Depression is a common mental disorder all over the World. Several species of Annonaceae are used in traditional medicine because of their anti-anxiety, anticonvulsant, and tranquilizing properties [2]. Previous study has shown that (−)-anonaine has good selectivity for ³H-dopamine uptake. The affinity of (−)-anonaine at dopamine D₁ ³H-SCH 23390 and D₂ ³H-raclopride binding sites was low [19]. (−)-Anonaine displays dopamine uptake inhibitory properties. 5-HT_1A receptor plays an important role in depressive disorders. One study has shown that 1,2-dimethoxy-5,6,6a,7-tetrahydro-4H-dibenzoquinoline-3,8,9,10-tetraol, (−)-anonaine, liriodenine, and nornuciferine are the main constituents of the aerial parts of Annona cherimola [2]. These main constituents produced antidepression-like effects due to the 5-HT_1A receptor agonistic activity of (−)-anonaine and nornuciferine [2]. These results indicate that (−)-anonaine displays dopamine uptake inhibitory and 5-HT_1A agonistic activity with anti-depressant activity.

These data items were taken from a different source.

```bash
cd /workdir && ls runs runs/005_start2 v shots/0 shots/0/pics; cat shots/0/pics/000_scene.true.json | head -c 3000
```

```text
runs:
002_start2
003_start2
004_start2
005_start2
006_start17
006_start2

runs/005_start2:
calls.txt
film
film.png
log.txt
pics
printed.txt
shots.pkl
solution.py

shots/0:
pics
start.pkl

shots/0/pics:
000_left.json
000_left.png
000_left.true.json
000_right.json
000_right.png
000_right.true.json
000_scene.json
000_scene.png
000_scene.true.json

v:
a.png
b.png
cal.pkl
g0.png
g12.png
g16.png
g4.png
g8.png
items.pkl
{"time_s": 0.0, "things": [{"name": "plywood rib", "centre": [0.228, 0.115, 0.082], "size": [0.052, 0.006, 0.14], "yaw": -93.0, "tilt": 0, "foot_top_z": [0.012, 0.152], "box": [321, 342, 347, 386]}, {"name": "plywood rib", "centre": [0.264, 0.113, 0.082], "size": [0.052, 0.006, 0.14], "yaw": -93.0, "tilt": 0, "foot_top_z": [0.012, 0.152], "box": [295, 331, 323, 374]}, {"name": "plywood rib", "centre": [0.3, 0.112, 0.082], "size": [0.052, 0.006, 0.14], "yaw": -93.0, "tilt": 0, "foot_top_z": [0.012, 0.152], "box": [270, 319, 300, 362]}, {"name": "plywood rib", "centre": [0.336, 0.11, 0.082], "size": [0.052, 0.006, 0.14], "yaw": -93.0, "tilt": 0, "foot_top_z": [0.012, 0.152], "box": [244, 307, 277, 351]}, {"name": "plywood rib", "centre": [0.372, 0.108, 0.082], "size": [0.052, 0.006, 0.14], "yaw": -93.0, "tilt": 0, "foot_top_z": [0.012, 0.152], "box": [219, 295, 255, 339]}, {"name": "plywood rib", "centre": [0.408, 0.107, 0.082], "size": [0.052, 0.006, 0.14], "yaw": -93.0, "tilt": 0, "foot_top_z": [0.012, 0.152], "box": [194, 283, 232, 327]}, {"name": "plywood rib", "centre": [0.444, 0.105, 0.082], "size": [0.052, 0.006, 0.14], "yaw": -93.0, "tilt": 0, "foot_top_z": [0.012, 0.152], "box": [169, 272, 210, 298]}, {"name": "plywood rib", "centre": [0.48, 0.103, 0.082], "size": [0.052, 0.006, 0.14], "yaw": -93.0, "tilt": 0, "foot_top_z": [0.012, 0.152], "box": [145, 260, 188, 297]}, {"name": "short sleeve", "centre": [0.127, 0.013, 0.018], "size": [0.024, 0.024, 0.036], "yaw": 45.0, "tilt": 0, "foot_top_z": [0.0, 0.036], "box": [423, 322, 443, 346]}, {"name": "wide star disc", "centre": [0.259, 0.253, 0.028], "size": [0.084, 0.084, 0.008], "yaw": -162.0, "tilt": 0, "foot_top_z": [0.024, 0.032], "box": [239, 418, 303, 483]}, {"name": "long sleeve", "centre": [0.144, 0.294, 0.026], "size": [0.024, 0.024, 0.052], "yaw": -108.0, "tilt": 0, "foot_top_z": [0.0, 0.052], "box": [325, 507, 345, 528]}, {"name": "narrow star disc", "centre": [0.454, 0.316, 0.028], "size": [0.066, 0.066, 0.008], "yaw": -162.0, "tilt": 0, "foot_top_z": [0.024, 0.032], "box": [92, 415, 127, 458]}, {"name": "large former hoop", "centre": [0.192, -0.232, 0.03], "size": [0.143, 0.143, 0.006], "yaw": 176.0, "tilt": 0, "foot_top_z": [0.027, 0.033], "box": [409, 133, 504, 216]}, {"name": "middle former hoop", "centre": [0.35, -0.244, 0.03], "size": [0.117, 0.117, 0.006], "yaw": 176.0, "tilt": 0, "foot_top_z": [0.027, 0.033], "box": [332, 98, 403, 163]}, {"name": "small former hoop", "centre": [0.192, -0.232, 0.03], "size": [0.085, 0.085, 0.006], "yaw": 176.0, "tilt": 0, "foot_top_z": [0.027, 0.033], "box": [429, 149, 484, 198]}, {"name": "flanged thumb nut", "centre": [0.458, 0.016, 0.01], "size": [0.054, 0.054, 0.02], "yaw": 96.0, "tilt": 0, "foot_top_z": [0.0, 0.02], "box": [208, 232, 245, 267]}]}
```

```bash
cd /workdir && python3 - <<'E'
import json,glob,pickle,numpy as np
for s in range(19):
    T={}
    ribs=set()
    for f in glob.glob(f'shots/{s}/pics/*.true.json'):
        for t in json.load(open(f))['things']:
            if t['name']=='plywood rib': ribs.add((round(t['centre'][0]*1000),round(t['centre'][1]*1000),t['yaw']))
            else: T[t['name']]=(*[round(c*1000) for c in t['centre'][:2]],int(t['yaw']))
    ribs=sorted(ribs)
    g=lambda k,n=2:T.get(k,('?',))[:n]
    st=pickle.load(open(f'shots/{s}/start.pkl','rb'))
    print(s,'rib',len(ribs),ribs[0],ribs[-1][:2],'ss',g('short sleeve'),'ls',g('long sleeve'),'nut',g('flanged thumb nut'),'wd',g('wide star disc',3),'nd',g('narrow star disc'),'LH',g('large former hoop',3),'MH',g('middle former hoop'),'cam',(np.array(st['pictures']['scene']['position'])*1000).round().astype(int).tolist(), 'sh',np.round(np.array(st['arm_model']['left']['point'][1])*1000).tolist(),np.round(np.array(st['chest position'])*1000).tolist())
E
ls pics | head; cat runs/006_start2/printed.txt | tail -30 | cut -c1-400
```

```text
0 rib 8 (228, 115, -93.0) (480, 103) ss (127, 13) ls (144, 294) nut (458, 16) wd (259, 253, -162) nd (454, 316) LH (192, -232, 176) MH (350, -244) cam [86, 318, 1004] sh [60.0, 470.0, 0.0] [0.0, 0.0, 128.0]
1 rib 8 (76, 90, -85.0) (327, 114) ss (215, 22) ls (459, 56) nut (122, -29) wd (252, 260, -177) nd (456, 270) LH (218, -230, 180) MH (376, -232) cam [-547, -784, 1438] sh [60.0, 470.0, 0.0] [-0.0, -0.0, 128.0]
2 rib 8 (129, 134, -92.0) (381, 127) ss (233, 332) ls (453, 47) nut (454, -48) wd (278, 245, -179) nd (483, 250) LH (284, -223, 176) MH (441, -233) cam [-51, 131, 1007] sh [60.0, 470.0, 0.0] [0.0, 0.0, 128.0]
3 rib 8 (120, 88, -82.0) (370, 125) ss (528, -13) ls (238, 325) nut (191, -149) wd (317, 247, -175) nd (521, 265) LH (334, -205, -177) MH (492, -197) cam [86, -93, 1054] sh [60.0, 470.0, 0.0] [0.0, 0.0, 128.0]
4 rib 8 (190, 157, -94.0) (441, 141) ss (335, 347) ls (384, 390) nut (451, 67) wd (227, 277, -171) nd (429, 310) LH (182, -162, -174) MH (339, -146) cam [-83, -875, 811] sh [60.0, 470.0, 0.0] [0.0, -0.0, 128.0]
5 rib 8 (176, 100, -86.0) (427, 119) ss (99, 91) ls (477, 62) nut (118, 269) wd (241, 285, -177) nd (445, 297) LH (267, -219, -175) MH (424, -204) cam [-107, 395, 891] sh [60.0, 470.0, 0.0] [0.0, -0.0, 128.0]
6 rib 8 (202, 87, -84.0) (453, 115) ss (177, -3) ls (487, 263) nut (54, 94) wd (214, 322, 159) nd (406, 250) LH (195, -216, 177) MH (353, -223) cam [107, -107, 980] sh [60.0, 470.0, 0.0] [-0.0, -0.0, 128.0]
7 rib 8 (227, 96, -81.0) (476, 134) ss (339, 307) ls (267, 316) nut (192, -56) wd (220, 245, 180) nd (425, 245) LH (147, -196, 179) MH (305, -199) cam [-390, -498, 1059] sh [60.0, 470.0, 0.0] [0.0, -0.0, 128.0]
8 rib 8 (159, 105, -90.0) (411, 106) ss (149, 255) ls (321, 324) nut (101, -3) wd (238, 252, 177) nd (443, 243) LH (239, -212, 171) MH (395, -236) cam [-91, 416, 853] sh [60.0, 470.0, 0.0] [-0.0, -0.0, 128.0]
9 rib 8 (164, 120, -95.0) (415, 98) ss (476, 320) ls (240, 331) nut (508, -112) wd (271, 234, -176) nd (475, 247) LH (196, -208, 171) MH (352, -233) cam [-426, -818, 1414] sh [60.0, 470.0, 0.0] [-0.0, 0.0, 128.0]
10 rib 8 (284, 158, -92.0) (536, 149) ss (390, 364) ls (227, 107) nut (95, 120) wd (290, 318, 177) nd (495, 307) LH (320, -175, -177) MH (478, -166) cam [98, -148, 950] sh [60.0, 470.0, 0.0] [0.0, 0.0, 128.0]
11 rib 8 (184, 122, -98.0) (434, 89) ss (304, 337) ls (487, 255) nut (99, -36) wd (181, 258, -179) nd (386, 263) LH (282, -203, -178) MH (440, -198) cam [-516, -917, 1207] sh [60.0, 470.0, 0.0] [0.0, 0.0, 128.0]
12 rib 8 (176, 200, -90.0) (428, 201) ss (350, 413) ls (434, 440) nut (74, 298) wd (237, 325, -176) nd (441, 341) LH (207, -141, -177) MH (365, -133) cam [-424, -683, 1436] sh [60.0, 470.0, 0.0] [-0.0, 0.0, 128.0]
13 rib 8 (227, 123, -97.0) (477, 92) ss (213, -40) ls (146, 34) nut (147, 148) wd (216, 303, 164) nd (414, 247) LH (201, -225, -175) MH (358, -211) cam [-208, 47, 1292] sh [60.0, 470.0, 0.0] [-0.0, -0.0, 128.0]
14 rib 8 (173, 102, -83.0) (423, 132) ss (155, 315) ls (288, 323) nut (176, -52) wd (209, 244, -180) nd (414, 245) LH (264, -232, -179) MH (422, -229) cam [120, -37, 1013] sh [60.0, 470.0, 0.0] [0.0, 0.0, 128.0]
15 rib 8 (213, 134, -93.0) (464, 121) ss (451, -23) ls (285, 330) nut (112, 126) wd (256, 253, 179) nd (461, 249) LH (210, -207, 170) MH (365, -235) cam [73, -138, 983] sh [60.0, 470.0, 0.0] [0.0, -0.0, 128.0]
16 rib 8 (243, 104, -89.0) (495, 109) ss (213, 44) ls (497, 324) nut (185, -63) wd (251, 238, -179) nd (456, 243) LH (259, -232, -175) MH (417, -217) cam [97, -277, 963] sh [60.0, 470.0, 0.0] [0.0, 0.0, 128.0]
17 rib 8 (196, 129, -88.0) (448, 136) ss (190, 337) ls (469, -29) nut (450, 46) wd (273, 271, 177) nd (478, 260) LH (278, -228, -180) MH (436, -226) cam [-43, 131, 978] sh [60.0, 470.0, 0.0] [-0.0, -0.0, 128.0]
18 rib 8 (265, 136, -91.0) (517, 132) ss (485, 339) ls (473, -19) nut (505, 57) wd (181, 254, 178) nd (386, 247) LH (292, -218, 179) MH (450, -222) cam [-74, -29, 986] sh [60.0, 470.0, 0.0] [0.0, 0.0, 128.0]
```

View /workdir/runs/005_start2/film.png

Another study reported that (−)-anonaine at 0.05 μM reduced tyrosine hydroxylase (TH) and aromatic L-amino acid decarboxylase (AADC) activity [13]. In addition, (−)-anonaine at 0.05 μM reduced L-DOPA (50 μM and 100 μM)-induced increase in dopamine content without enhancing L-DOPA-induced cell death in PC12 cells at 24 h [13].

6. Antiparasitic Activity and Antimicrobial Activity

Plasmodium falciparum is the cause of malaria, a life-threatening disease for thousands of years all around the World, particularly in Africa. The drug resistance is reducing the therapeutic efficiency for the treatment malarial and parasite. The in vitro antiplasmodial activity of (−)-anonaine was examined [5,32]. One study has reported that (−)-anonaine has antiplasmodial activity against both chloroquine sensitive D10 strain (IC₅₀ values of 25.9 ± 0.2 μM) and chloroquine resistant D12 strain of Plasmodium falciparum (IC₅₀ values of 19.6 ± 1.1 μM) with low cytotoxicity in a Chinese Hamster Ovarian cell line (CHO) [5]. Another study indicated that (−)-anonaine has antiplasmodial activity by in vitro radiometric Plasmodium falciparum growth inhibition assay (IC₅₀ values of 7 ± 2 μM) [32].

The antimicrobial effects of (+)-anonaine have been described in several studies, however, the exact mechanism of action remains unclear [24,27,28]. Studies have shown that (+)-anonaine has strong inhibitory activities against Bacillus cereus, Escherichia coli, Micrococcus sp., Staphylococcus aureus and S. epidermidis and displays anti-fungus activities against Trichophyton rubrum and Microsporum gypseum growth [24,27,28].

7. Conclusions

With the current information, it is evident that anonaine has interesting pharmacological functions, including vasorelaxant, antbacterial, antifungal, antioxidative, anticancer and antidepressant effects. In addition, one approved U.S. patent reports that anonaine also has utility in the prevention and treatment of gastrointestinal dyskinetic diseases (US patent number US7198804) [33]. However, there is lack of correlation between in vitro and in vivo studies on the effects of anonaine Toxicity studies are missing too. For this reason, extensive pharmacological, chemical experiments and metabolism studies should be undertaken. Last but not least, this article aims to provide useful information about anonaine for researchers in this field.